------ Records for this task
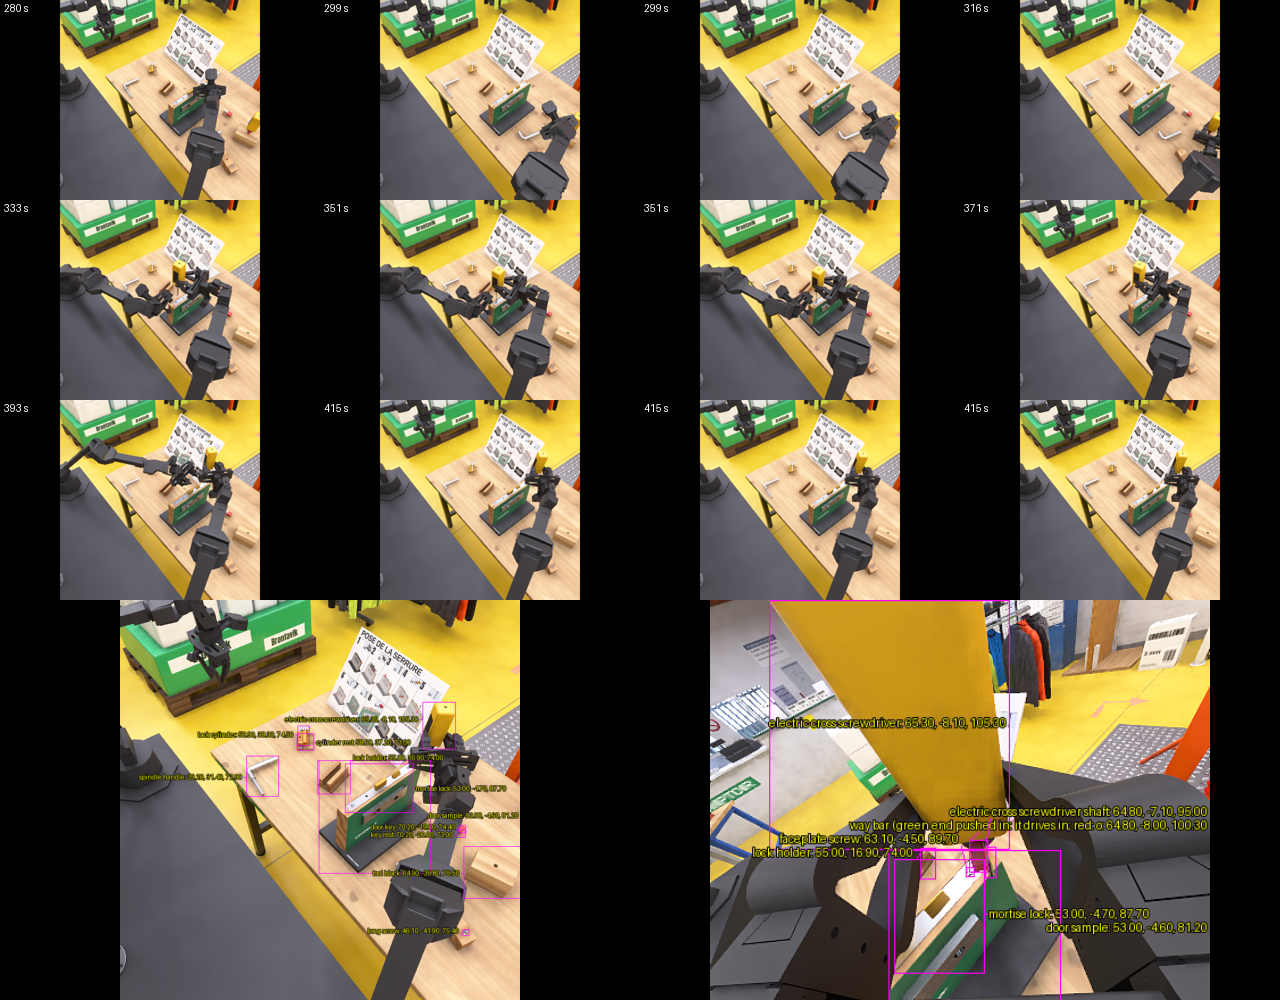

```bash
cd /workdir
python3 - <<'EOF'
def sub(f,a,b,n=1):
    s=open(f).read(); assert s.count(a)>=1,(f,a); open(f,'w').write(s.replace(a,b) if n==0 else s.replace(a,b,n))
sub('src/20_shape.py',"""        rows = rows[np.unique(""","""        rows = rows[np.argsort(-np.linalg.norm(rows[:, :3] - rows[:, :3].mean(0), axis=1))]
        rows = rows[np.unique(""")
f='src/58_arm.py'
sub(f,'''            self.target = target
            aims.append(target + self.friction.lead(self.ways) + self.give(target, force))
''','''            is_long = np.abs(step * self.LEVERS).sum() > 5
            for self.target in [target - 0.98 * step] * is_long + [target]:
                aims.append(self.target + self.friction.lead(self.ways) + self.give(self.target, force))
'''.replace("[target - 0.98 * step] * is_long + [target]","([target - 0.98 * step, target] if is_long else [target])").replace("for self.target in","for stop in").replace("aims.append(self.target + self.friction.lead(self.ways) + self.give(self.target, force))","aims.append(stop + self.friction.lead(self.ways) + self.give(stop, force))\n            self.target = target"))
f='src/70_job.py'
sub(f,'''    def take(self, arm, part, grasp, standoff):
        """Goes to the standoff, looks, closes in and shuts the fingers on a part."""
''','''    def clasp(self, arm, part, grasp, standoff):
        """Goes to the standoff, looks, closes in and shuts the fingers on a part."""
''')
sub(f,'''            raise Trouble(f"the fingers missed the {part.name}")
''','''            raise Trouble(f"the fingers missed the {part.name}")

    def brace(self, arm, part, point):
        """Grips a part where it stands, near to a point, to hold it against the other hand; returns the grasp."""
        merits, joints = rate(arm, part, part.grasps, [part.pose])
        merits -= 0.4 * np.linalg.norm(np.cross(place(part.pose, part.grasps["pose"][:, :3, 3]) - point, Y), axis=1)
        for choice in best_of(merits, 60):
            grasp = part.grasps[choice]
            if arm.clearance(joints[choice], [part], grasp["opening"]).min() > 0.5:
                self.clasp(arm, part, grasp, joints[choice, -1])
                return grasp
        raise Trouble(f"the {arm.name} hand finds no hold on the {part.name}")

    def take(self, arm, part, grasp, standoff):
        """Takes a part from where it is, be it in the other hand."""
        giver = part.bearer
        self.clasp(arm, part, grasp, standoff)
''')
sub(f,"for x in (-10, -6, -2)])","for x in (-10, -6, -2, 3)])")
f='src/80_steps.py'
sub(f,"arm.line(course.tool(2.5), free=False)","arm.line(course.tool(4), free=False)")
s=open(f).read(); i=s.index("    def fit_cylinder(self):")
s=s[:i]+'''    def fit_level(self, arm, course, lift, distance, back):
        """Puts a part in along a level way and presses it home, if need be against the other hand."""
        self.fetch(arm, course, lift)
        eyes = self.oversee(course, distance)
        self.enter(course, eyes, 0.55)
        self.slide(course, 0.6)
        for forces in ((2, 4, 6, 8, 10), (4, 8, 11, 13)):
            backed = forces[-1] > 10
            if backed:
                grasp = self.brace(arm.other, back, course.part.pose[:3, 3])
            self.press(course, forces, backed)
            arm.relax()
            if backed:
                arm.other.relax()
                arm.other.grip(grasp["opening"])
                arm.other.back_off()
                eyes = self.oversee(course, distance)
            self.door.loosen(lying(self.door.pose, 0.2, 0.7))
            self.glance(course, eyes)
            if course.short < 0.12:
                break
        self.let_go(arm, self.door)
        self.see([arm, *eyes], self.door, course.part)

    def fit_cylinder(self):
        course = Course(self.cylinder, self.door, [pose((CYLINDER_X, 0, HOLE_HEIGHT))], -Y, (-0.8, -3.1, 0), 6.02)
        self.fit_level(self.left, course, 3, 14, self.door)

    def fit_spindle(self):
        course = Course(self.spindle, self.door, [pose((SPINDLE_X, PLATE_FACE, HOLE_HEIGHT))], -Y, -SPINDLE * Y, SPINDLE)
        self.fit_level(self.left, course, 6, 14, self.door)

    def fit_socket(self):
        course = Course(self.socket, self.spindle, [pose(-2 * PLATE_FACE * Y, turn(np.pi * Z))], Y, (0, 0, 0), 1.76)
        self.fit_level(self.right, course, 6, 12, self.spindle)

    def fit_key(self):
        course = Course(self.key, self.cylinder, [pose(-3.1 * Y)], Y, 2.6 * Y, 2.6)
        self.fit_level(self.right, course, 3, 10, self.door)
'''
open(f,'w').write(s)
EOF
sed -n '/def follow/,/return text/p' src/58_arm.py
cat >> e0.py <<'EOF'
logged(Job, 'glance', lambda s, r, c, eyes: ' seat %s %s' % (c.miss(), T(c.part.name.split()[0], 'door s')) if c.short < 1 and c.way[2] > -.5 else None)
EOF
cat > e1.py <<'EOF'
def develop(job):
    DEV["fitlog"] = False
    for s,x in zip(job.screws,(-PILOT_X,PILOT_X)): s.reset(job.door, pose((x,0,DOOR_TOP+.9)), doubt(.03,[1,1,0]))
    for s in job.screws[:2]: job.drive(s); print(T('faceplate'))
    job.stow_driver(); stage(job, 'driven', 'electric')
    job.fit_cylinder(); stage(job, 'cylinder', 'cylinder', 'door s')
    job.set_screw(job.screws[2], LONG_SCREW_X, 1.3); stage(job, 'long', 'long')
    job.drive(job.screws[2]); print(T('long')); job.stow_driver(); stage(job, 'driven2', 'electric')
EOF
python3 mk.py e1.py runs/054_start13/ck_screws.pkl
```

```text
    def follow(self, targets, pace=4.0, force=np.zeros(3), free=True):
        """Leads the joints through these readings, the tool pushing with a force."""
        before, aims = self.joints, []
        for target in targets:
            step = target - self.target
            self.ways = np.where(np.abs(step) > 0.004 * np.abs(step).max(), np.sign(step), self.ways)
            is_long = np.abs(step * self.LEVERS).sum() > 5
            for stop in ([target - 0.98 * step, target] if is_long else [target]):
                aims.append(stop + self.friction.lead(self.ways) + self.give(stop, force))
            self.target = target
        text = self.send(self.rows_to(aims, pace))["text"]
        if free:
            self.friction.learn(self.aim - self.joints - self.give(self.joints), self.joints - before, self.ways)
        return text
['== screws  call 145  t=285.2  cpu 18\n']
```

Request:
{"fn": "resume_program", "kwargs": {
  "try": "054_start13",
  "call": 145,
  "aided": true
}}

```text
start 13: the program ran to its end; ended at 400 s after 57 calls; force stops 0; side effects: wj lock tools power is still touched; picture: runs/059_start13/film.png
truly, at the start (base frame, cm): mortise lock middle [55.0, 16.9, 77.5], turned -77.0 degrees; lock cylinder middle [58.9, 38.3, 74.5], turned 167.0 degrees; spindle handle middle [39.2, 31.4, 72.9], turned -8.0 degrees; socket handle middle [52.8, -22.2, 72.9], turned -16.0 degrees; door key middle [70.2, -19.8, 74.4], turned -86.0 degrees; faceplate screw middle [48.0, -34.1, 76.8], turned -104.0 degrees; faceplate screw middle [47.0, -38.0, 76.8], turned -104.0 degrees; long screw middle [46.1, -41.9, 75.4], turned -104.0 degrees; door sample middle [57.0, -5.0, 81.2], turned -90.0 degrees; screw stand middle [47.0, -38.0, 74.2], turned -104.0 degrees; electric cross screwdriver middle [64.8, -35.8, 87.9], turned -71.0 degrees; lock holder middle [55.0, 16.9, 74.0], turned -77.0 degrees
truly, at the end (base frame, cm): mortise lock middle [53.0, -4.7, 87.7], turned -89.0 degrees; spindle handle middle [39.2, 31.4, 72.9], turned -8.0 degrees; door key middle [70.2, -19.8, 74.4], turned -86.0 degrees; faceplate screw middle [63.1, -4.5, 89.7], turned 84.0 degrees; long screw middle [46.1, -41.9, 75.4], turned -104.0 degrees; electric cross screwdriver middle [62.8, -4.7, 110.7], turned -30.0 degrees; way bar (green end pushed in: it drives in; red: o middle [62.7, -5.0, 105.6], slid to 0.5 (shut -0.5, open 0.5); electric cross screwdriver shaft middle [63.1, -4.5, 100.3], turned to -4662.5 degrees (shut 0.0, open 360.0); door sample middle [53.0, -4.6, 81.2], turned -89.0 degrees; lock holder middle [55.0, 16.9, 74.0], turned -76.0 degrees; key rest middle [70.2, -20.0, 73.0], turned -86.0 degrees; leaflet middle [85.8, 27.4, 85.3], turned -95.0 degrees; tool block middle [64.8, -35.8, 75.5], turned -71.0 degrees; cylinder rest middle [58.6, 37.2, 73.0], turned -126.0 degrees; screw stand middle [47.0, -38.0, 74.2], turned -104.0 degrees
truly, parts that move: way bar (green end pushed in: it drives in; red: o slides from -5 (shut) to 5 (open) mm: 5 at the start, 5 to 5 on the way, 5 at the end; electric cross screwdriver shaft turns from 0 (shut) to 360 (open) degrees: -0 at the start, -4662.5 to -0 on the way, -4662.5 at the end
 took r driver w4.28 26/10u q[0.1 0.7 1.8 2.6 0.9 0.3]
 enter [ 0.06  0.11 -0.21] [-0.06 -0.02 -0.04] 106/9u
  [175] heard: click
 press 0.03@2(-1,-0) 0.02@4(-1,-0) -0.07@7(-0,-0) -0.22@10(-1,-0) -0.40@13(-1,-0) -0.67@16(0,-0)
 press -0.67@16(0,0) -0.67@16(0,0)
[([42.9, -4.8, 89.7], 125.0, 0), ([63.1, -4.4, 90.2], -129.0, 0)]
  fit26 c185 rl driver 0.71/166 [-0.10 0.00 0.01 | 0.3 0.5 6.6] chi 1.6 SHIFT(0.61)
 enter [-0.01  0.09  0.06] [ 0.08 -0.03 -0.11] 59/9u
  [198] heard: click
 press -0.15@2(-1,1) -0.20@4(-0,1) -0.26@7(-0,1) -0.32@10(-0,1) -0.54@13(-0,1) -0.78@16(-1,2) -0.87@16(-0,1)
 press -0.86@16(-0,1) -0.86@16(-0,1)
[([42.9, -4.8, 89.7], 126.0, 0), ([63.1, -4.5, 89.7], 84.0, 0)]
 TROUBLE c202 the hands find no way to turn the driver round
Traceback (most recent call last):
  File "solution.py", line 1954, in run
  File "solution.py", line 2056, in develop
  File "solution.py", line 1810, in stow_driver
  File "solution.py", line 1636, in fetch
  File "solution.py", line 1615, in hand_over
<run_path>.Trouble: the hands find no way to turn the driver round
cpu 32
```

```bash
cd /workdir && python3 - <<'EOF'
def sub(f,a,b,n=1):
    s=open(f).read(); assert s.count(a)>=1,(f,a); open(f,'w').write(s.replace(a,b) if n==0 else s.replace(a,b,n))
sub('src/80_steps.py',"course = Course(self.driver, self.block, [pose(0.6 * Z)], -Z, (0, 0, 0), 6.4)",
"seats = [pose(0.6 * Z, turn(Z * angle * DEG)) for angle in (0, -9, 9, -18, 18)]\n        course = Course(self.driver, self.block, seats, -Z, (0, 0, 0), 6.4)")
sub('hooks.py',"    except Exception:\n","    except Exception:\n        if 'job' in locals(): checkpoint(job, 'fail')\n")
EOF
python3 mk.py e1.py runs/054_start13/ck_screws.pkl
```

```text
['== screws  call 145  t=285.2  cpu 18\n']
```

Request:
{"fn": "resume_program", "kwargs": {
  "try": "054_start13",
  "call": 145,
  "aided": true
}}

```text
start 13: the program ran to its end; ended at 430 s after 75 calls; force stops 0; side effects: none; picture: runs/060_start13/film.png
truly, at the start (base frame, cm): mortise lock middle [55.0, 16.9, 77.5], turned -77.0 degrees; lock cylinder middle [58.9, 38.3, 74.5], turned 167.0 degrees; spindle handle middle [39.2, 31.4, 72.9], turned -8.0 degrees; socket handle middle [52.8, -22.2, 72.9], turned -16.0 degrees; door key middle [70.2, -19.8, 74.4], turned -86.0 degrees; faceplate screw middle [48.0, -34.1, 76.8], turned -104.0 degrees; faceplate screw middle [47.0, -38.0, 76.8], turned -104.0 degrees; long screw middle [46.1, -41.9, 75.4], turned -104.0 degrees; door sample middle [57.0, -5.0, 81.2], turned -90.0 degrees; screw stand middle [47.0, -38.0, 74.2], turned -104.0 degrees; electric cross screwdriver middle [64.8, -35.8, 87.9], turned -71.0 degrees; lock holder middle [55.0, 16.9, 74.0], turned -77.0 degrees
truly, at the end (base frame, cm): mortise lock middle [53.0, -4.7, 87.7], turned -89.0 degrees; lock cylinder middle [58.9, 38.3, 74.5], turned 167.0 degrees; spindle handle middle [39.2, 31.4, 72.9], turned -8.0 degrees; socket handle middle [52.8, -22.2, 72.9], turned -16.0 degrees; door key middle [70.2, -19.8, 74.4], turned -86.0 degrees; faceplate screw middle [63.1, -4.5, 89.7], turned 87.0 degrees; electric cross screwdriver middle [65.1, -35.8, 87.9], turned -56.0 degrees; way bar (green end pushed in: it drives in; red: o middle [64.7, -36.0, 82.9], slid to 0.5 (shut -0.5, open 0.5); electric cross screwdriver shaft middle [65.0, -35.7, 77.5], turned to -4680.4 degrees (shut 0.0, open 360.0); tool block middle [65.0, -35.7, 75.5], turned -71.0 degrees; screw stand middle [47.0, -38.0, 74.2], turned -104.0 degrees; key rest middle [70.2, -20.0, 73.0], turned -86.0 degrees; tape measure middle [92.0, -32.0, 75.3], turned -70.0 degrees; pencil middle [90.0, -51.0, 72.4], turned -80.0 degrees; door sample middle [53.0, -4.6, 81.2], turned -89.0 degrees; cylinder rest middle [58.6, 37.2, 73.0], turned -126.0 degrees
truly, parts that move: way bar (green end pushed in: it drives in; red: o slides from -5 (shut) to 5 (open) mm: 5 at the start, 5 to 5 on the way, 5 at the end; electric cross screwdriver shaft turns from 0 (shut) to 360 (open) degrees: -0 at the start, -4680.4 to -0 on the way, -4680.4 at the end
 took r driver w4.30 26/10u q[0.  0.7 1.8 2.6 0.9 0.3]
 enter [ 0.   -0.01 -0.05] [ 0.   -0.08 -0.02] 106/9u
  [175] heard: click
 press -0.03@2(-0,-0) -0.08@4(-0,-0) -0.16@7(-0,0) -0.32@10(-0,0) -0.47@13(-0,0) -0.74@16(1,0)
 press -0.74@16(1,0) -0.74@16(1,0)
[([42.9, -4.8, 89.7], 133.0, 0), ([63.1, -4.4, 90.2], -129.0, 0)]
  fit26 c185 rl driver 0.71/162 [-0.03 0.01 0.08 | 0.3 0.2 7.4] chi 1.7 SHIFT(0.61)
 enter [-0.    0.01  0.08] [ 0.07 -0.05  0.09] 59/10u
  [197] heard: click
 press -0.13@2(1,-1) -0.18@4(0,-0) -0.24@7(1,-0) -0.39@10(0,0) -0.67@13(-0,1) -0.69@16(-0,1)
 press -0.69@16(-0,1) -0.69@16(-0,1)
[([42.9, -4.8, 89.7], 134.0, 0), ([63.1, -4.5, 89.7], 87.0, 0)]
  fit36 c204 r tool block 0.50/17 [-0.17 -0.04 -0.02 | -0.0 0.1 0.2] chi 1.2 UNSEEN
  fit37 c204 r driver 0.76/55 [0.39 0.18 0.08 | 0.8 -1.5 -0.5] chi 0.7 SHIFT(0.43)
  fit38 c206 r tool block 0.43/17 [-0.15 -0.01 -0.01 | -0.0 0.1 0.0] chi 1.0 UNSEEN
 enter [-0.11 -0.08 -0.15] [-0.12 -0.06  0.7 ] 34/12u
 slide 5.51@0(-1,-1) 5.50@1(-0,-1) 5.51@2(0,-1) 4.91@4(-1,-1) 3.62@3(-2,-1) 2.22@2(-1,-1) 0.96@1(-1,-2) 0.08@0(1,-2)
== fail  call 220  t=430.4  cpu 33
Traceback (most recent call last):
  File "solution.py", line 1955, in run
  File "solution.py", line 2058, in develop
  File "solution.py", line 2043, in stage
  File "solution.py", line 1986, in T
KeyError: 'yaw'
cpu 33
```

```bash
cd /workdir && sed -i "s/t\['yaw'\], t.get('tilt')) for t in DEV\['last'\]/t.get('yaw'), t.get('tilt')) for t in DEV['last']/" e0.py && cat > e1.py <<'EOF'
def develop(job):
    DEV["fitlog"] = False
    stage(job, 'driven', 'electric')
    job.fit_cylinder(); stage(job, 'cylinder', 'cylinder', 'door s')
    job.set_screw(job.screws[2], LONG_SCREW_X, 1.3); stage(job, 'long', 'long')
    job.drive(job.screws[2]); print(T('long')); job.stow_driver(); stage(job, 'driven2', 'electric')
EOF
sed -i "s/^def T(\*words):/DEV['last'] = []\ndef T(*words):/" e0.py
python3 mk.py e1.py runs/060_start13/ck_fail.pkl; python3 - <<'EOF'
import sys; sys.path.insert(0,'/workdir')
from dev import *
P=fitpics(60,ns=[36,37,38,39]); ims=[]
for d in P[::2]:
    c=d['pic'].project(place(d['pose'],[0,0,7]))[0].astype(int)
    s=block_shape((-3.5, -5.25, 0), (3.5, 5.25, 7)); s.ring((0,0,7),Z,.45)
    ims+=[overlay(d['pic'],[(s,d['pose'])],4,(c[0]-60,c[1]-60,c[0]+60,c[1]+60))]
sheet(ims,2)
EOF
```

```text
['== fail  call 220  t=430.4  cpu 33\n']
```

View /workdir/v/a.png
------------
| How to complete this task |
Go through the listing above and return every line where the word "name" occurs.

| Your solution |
sub(f,'''            raise Trouble(f"the fingers missed the {part.name}")
''','''            raise Trouble(f"the fingers missed the {part.name}")
        raise Trouble(f"the {arm.name} hand finds no hold on the {part.name}")
logged(Job, 'glance', lambda s, r, c, eyes: ' seat %s %s' % (c.miss(), T(c.part.name.split()[0], 'door s')) if c.short < 1 and c.way[2] > -.5 else None)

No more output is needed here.